Thursday, November 20, 2014

Algeria: The Last Life

The Last Life
by Claire Messud


I really wanted to like this book.  I actually did like parts of it, but as a whole, I felt I had to trudge through to the end.  Trudging is not an adjective you want to use when describing a book-reading experience.  Nor is plodding, but this book plodded as much as it trudged.  At least for me.  The reviews I checked out on Goodreads, my quick and easy, one stop resource for reader feedback on books, seemed to reflect opinions divided neatly down the middle.  People either really loved it, or really did not.

The Last Life is my selection for Algeria; however, most of the story takes place in France.  We see Algeria through the lens of reminiscence and memory, not as a place where the novel's action takes place.  Sagesse is our 15-year old narrator, who views herself as French and tries to downplay, or even hide, her Algerian heritage, which belongs to her through her father and paternal grandparents.   She is unwittingly caught up in cultural and political upheaval as she navigates her adolescence in an unhappy home, where her domineering grandparents and meek father pine away for their days in the country they think of as home ... Algeria.  They are, in fact, not Algerian by ethnicity.  Rather, they are among the pied-noir, which means "black boot" in French and was the name used to refer to French colonialists who settled in Algeria and reprehensibly mistreated those native to the land.  Sagesse's father and his family were chased from Algeria, along with the other pied-noir, during an uprising, and returned to their homeland of France.  At the time in which the novel takes place, the liberal youth in France are revisiting  their colonialist history and deeming it immoral.  This leaves many, including Sagesse's grandparents and father, not feeling that they have anywhere to truly call home.

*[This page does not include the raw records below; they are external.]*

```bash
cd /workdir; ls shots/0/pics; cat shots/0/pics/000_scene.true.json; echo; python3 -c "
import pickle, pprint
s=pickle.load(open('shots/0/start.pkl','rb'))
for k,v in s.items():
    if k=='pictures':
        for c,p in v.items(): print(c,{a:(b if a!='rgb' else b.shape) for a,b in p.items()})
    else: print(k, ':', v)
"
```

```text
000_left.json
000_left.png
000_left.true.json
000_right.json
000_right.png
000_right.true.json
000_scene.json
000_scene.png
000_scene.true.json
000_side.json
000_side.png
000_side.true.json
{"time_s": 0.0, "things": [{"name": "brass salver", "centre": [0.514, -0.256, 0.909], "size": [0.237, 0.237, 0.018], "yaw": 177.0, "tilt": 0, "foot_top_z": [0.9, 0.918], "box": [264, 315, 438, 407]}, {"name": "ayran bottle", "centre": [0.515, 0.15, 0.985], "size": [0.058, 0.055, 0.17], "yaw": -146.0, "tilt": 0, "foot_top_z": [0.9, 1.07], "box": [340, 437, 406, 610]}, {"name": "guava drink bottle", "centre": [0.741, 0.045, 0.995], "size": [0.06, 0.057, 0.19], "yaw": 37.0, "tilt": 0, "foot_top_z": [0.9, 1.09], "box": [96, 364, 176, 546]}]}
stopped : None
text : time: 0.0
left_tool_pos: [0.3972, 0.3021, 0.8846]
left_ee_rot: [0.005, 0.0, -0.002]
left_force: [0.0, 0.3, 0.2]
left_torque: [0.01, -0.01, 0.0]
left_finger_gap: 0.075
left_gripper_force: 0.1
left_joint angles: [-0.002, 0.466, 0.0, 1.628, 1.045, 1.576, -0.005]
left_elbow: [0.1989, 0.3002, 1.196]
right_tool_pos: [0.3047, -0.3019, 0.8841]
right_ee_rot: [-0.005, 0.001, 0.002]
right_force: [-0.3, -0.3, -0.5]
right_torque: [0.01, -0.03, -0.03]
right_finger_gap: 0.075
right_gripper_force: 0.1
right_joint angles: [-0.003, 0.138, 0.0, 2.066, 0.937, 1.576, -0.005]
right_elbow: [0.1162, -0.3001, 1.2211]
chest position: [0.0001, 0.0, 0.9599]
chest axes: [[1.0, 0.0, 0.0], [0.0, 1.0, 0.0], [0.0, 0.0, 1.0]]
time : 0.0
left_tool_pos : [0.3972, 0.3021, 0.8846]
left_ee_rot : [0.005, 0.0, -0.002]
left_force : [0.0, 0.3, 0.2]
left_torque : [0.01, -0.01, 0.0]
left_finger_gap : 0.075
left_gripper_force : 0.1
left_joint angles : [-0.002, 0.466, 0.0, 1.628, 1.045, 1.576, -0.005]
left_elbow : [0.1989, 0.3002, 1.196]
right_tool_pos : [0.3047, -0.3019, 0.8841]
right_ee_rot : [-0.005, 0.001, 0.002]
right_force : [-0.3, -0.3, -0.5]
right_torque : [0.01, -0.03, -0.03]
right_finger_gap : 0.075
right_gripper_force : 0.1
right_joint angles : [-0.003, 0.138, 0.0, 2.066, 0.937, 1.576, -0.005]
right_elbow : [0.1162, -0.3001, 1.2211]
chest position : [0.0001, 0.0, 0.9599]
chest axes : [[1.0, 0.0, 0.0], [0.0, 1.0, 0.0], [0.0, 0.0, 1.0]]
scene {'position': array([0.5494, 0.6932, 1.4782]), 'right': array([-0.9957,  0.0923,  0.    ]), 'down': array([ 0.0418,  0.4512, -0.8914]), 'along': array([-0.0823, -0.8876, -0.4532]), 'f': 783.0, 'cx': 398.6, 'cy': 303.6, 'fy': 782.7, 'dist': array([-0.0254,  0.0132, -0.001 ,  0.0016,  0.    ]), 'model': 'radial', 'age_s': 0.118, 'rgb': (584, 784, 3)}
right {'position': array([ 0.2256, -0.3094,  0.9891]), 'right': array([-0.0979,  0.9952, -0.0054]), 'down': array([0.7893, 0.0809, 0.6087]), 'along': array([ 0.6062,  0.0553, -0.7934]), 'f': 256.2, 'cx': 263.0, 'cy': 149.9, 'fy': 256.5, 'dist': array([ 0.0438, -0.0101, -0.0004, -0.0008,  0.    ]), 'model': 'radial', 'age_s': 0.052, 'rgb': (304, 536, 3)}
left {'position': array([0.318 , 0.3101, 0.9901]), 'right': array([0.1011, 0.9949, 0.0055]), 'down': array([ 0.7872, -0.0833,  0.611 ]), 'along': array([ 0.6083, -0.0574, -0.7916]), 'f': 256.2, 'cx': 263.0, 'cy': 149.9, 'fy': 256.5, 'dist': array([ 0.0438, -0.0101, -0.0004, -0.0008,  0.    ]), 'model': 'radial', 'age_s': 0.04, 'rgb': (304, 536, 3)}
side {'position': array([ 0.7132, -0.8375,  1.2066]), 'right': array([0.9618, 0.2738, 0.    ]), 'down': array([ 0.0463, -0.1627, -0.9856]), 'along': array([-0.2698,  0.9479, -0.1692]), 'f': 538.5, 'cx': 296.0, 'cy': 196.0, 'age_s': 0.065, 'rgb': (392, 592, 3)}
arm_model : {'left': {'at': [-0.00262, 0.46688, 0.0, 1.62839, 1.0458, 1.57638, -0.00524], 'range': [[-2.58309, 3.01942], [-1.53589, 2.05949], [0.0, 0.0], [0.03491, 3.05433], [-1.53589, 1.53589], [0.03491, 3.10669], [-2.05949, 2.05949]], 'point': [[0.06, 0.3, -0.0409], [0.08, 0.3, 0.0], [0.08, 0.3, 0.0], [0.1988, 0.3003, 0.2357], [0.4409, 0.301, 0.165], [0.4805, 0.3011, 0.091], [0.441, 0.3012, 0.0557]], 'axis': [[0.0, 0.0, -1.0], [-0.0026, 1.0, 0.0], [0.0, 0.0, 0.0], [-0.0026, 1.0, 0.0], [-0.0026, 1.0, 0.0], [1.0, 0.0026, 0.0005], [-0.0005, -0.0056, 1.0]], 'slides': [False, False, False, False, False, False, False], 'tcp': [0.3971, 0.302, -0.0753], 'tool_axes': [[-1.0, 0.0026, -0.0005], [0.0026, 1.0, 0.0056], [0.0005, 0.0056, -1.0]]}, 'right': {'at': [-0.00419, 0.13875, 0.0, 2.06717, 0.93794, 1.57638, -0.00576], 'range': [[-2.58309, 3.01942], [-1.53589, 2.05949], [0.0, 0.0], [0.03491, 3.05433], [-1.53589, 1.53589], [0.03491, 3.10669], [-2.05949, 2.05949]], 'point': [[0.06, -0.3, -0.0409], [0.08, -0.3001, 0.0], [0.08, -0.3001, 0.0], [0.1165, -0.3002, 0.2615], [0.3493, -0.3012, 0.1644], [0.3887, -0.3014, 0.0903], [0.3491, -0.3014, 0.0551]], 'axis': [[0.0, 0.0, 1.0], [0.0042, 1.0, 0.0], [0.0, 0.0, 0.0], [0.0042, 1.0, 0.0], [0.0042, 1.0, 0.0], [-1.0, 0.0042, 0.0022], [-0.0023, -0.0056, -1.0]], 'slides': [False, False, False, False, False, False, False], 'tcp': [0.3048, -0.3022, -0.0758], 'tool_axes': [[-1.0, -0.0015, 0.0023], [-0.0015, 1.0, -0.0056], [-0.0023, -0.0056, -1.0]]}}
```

Sagesse's grandfather's misery manifests in a moment of anger and violence that has enormous repercussions for everyone and sets off a series of shocking events that essentially tear the family apart at the seams.  Sagesse doesn't know where she belongs, and the novel is about her journey as she seeks to understand her place in the world, both in terms of where she is rooted and where she seeks to go.  I like coming-of-age stories for their honesty and for how they reflect the feelings and conflicting emotions that are universal to nearly all adolescents.  This element of The Last Life is what I enjoyed the most ... that, and the unusual character of Etienne, who is Sagesse's severely disabled younger brother and a foil for the complexity of the social issues that so profoundly impact Sagesse's world despite her lack of involvement in the history of those issues.

If you like deeply philosophical novels, you might enjoy this one.  Really, there's more philosophy here than story.  You might want to read up on French colonization of Algeria and the post-colonial protests that took place first in Algeria and later in France.  I had to stop midway through the novel and do a little research in order to follow the story.  Messud might have won me over a little more if she'd woven in some background rather than sending me off to Google and Wikipedia on my own.